The next day, our last full day, was sunday. We decided to go to the church across from the temple and after sacrament go to the visitors center to check things out. We talked to a sister missionary there for a while and found out that she speaks French and that they always try to have Sister missionary at the visitors center that speaks french or german because they have so many tour buses of people who speak that language come buy and want to see what the temple is all about. I thought that was pretty cool. After that we went to all of the church history sights that were around including the tabernacle, Brigham Young's Winter home, and Jacob Hamblin's home.  It was interesting to learn more about where the city got its name from and also a little bit of the history of the first settlers in the area. We then finished the night off at Texas Road House (the only place baby girl wanted to eat :P) and just relaxed at the pool and hotel room the rest of the night.




It was a very fun getaway, which we were so grateful to be able to go on! (Thanks family and especially mom for watching Sawyer even though you had back pain!) We loved every moment of it, but we did miss our little man and couldn't wait to see him again. Going on a vacation was seriously the best thing for us because we finally felt like going home and being a family again! 





Tuesday, July 29, 2014

There Are Ups... And There are Downs

It's that day. It's pretty much a living nightmare scratching, screaming, clawing, pinching, kicking, crying, hitting and wailing at you. So you put it in it's room, in the crib so it can't escape and shut the door. Then you find yourself in the closet, bathroom end of the hall or stairs crying. Crying hysterically because you don't know what to do and you have had it.

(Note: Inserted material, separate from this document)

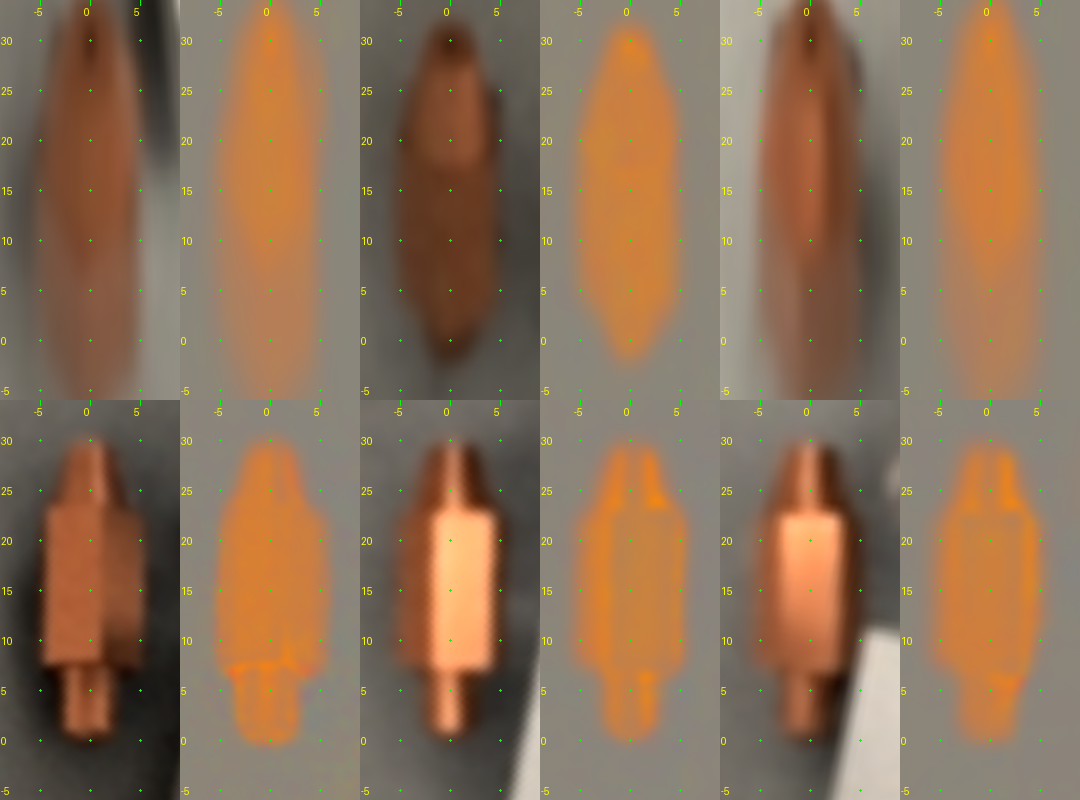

Lets face it, motherhood has so many joys and fun moments, but it also has the utmost worst moments of our lives as well. I have made a lot of mistakes in my life and I have had my share of trials, but sometimes I have to say some of the moments I have had with my child has brought me to my knees, or more like fetal position on the ground. If you say you don't have this problem in life then I am going to say one of three things to you. One, you are lying. Two, your child isn't real, its a doll, you should probably go get that checked (that or you don't have kids). Three, you must have it made in heaven, what are you doing because I want to go too?!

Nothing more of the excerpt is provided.